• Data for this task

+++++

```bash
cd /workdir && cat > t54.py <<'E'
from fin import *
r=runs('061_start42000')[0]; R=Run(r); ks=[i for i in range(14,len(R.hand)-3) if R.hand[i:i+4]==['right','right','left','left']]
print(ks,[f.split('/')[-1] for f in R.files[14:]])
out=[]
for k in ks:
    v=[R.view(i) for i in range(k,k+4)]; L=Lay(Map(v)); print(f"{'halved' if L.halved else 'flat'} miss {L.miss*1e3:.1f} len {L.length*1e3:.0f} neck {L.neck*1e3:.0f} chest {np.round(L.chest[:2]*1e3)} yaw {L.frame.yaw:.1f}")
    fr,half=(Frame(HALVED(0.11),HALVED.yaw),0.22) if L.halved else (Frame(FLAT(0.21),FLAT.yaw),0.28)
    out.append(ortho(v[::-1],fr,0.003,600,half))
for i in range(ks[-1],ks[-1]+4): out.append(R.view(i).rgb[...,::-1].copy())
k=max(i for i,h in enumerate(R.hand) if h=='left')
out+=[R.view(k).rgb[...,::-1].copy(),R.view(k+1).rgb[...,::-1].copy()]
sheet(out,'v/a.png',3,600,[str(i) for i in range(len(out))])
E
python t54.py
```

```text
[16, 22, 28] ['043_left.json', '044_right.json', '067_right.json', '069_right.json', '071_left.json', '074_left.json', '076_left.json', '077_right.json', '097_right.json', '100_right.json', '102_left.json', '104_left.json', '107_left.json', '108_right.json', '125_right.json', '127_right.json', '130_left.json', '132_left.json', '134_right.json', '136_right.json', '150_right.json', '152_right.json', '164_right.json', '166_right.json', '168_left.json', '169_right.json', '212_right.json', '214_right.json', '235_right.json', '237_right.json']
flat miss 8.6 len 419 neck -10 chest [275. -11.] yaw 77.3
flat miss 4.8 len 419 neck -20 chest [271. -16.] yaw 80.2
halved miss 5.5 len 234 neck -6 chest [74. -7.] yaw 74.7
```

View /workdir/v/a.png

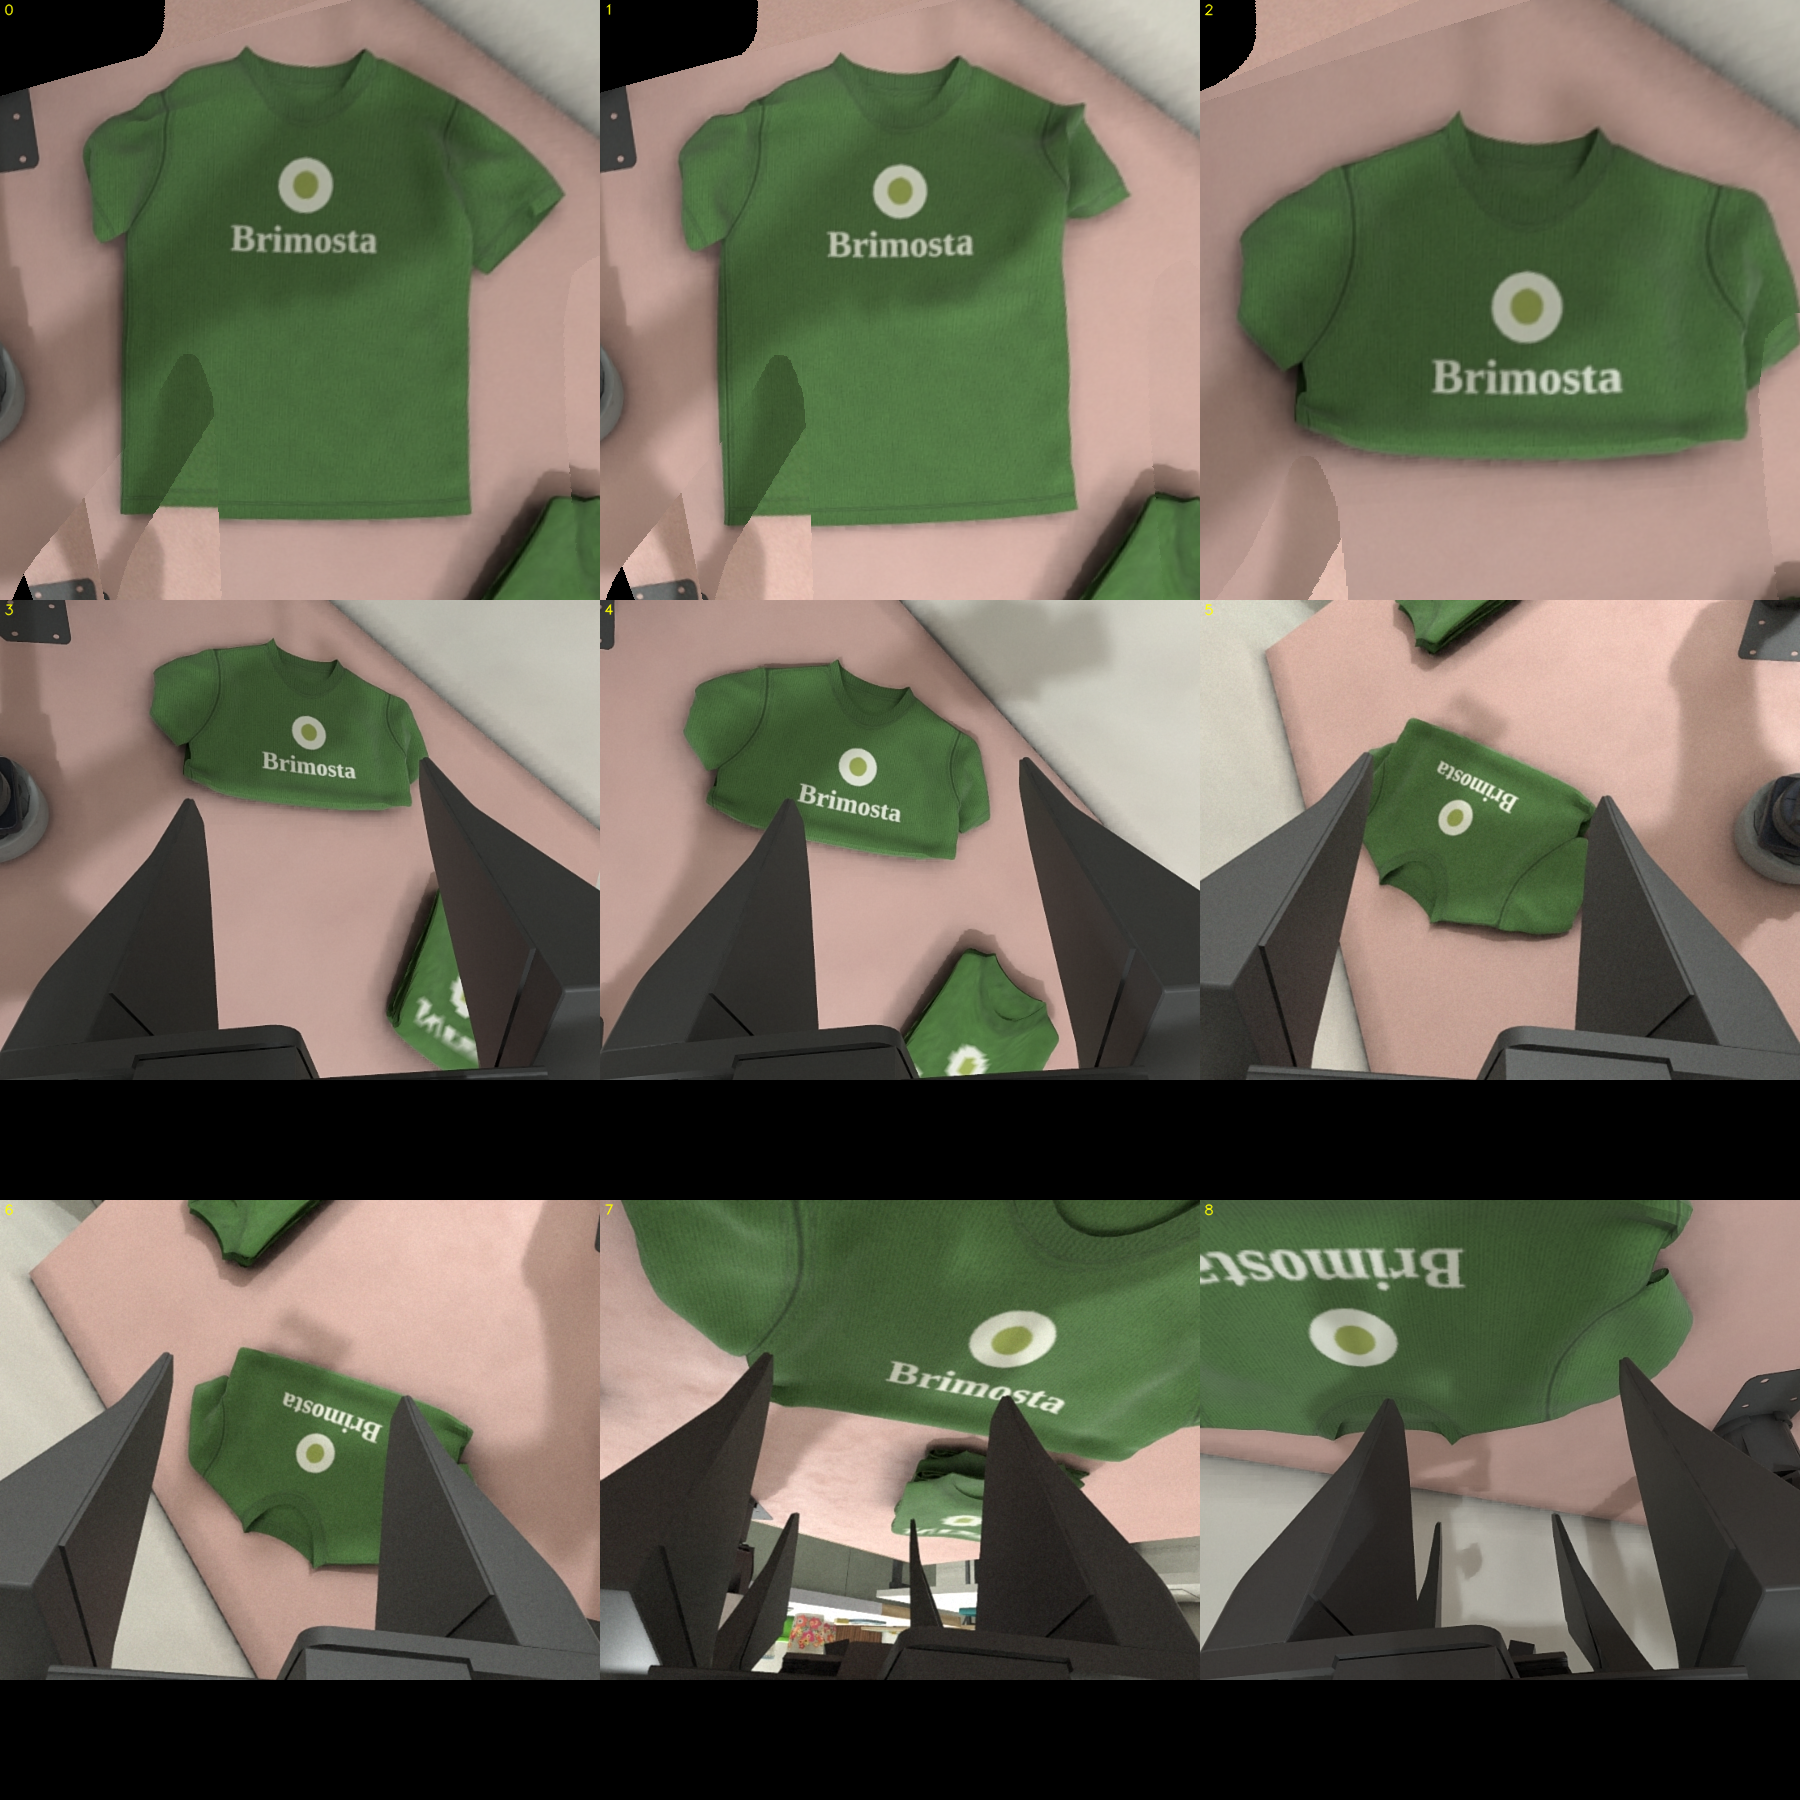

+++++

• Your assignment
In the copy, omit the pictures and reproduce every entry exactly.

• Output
```bash
cd /workdir && cat > t54.py <<'E'
from fin import *
r=runs('061_start42000')[0]; R=Run(r); ks=[i for i in range(14,len(R.hand)-3) if R.hand[i:i+4]==['right','right','left','left']]
print(ks,[f.split('/')[-1] for f in R.files[14:]])
out=[]
for k in ks:
    v=[R.view(i) for i in range(k,k+4)]; L=Lay(Map(v)); print(f"{'halved' if L.halved else 'flat'} miss {L.miss*1e3:.1f} len {L.length*1e3:.0f} neck {L.neck*1e3:.0f} chest {np.round(L.chest[:2]*1e3)} yaw {L.frame.yaw:.1f}")
    fr,half=(Frame(HALVED(0.11),HALVED.yaw),0.22) if L.halved else (Frame(FLAT(0.21),FLAT.yaw),0.28)
    out.append(ortho(v[::-1],fr,0.003,600,half))
for i in range(ks[-1],ks[-1]+4): out.append(R.view(i).rgb[...,::-1].copy())
k=max(i for i,h in enumerate(R.hand) if h=='left')
out+=[R.view(k).rgb[...,::-1].copy(),R.view(k+1).rgb[...,::-1].copy()]
sheet(out,'v/a.png',3,600,[str(i) for i in range(len(out))])
E
python t54.py
```

```text
[16, 22, 28] ['043_left.json', '044_right.json', '067_right.json', '069_right.json', '071_left.json', '074_left.json', '076_left.json', '077_right.json', '097_right.json', '100_right.json', '102_left.json', '104_left.json', '107_left.json', '108_right.json', '125_right.json', '127_right.json', '130_left.json', '132_left.json', '134_right.json', '136_right.json', '150_right.json', '152_right.json', '164_right.json', '166_right.json', '168_left.json', '169_right.json', '212_right.json', '214_right.json', '235_right.json', '237_right.json']
flat miss 8.6 len 419 neck -10 chest [275. -11.] yaw 77.3
flat miss 4.8 len 419 neck -20 chest [271. -16.] yaw 80.2
halved miss 5.5 len 234 neck -6 chest [74. -7.] yaw 74.7
```

View /workdir/v/a.png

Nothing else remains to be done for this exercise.